【モノのデバッグ】美しいけど使いにくい。シンプル設計の落とし穴
満足度高め、IKEAの999円スピーカー
IKEAでBluetoothのスピーカーを買いました。
最初にこのスピーカーのメリットまとめ。
軽い。自宅のスケールで測ったら182g。
可愛い。スッキリシンプルな手のひらデザイン。
中低音がそこそこ出る。
ちなみにお値段999円。
いまどきの円安らしからぬ価格設定。
この価格でこのクオリティなら、ありです。
最大100台までペアリングできるってことで2台買いました。
でも、使い方が分かりにくい
遊び心のあるスピーカー、なんだけど実際使ってみて操作に迷う点もちらほら。
いちばんは、ボタンの操作が分かりづらい。
ボタンは本体上部に2個。再生ボタンとBluetoothのボタン。
まず電源オンオフに迷う。
たぶんどっちか長押しで電源オンかな?(Bluetoothボタン長押しでした)。
今度はオフにできない…(同じ長押しなのに、オフになりにくい。正直いまだによくわからない)。

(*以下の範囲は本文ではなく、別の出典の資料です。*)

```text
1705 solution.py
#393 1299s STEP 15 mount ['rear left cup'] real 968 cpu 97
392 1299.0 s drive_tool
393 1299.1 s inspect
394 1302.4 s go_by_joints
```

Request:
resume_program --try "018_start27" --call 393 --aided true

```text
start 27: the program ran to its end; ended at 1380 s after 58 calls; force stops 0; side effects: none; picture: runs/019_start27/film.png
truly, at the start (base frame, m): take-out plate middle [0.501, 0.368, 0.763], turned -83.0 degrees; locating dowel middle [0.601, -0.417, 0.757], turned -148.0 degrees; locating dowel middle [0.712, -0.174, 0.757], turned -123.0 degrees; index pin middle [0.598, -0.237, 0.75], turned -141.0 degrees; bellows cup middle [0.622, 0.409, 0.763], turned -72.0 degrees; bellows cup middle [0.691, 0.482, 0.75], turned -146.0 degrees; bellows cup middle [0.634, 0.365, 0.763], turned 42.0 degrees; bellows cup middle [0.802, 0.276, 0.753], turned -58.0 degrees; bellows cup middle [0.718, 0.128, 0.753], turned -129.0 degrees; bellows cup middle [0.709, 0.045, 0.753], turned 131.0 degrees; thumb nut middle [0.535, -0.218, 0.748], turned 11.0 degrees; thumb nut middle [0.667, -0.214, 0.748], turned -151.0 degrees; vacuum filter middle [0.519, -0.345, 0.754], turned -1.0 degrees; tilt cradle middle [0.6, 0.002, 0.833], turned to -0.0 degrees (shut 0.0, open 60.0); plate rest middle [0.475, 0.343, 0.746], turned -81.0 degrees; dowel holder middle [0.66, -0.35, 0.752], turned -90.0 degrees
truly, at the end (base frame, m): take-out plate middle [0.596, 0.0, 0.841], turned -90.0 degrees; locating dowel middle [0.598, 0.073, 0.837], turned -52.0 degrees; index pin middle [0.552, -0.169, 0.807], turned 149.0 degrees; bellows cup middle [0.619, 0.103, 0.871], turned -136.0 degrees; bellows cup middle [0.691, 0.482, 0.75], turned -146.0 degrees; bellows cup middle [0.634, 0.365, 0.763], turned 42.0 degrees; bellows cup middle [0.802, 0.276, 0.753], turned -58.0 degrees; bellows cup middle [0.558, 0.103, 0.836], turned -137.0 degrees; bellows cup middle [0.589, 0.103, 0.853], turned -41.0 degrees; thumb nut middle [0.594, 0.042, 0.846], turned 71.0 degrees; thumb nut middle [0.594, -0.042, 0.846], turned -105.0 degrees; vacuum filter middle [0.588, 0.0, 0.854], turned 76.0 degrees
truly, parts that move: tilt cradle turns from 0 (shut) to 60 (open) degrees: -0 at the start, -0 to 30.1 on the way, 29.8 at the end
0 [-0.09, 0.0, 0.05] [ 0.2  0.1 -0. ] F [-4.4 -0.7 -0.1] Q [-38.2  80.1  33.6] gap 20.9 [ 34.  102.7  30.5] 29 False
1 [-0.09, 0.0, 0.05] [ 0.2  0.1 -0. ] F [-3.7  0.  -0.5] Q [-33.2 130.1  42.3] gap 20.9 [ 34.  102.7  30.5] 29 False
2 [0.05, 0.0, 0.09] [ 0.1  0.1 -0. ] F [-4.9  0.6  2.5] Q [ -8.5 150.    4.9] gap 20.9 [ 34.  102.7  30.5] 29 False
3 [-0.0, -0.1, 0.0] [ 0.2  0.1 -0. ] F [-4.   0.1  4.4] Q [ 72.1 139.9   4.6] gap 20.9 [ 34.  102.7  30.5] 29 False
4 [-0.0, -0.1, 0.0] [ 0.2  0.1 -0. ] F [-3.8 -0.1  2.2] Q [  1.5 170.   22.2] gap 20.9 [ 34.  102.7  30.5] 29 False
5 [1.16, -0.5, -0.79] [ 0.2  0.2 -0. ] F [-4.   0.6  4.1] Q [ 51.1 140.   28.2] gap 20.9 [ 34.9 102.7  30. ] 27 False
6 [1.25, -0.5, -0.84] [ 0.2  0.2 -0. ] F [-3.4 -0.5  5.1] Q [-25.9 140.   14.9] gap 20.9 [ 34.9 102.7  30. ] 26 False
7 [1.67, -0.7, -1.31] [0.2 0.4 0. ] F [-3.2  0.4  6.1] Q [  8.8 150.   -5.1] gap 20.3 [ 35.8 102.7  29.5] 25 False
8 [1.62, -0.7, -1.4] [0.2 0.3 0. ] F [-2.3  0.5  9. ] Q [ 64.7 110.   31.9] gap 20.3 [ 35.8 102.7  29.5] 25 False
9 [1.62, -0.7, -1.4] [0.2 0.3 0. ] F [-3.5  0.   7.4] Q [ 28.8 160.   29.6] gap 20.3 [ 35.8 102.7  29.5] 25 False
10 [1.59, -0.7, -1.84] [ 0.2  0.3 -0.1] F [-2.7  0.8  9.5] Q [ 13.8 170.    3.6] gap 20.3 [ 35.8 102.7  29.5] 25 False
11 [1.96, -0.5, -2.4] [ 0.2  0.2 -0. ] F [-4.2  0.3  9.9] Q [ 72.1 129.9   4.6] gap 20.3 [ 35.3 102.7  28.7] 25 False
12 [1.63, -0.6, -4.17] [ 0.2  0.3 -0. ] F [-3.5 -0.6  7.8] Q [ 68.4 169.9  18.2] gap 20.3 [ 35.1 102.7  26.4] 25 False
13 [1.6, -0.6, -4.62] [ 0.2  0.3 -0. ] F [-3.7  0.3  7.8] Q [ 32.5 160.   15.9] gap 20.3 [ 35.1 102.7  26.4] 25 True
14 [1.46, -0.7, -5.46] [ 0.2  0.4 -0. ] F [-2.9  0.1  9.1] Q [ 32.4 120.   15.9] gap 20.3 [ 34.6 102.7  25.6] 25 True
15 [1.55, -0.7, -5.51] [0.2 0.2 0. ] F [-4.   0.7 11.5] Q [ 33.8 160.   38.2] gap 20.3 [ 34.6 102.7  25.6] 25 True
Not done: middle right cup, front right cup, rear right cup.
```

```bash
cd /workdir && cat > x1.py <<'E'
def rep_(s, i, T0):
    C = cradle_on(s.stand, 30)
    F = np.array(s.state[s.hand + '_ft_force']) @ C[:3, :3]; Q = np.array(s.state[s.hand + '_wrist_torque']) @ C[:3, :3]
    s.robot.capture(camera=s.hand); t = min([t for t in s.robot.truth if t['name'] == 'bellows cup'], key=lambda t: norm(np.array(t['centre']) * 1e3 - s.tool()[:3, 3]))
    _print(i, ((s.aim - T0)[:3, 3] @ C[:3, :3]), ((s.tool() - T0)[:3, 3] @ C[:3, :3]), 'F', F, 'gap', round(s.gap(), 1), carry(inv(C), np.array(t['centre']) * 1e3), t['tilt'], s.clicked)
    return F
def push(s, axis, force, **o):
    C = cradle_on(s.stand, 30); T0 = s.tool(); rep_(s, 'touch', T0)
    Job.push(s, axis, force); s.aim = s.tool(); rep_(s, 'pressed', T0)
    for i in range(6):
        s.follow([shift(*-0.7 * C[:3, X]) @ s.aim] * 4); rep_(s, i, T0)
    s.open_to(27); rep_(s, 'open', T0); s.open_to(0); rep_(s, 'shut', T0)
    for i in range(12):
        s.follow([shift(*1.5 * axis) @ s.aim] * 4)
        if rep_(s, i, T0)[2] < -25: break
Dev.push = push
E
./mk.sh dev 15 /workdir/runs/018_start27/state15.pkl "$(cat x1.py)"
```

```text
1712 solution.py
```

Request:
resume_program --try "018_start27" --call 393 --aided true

あと1台をスマホとBluetooth接続した後、2台目のペアリングがわかりづらい。同様にスマホとBluetooth接続?これはNG。正解は再生ボタンの長押し。これもいちいち試して、ネットで調べてようやくわかりました。
読むほど迷う説明書
いやいや、取説みろよ!
って、公式ページの説明書がわかりづらい。
すべてイラスト表記。
一見わかりやすそうなんだけど、その絵柄が何を伝えたいのか読解に時間がかかります。
ちなみに「最大100台ペアリング」の件は、2台繋いでもステレオになりません。2台、同じ音が鳴るだけ。えーーー。そこはステレオ接続にしようよ。
シンプル=使いやすい、ではない
昭和平成家電は本体にもリモコンにもゴチャゴチャとボタンがついてましたね。今や懐かしい。
そして時は令和。
IKEAにかぎらず昨今の家電は、ツルッとしたシンプルなデザインが主流。
洗練されていて無駄なノイズが少ない。モノ自体が美しい。
たしかに秀逸なプロダクトっていっぱいあるんだけど、なかにはあれ?って商品も多々ある。
Bluetoothスピーカーって最低限「電源オンオフ・Bluetooth接続・ペアリング」のボタンが欲しい。もしコストの問題でボタン2個まで、なら「電源オンオフ・Bluetooth接続(ペアリング)」が理想。
ユーザーが欲しいのは「再生ボタン」じゃないと思うんだけどな。
取説のイラスト表記、も家具の組み立てまでならわかる。
でも2ボタンにいろいろな機能を盛り込んだガジェットなら、
再生:▶ボタンを1回押す
曲送り:▶ボタンを2回連続押す
のように、文章でまとめたほうが一目でわかりやすい。
減らすべきは「迷う時間」
シンプルなデザインは僕も大好き。
でもシンプルな物は使いやすい、とはかぎらない。
減らすべきはボタンの数、ではなく迷う回数。
ゴチャゴチャとたっくさんボタンのついた昔のテレビのリモコン。
あれって、初見だと認知コストは高くてうわっとなる。
けど、慣れたらノールック・1プッシュで操作ができました。
当時の家電って、一度覚えれば負荷が低い設計だったんですよね。
身の回りの家電やガジェットは「美しさ」の前に、「使いやすい」存在でいてほしい。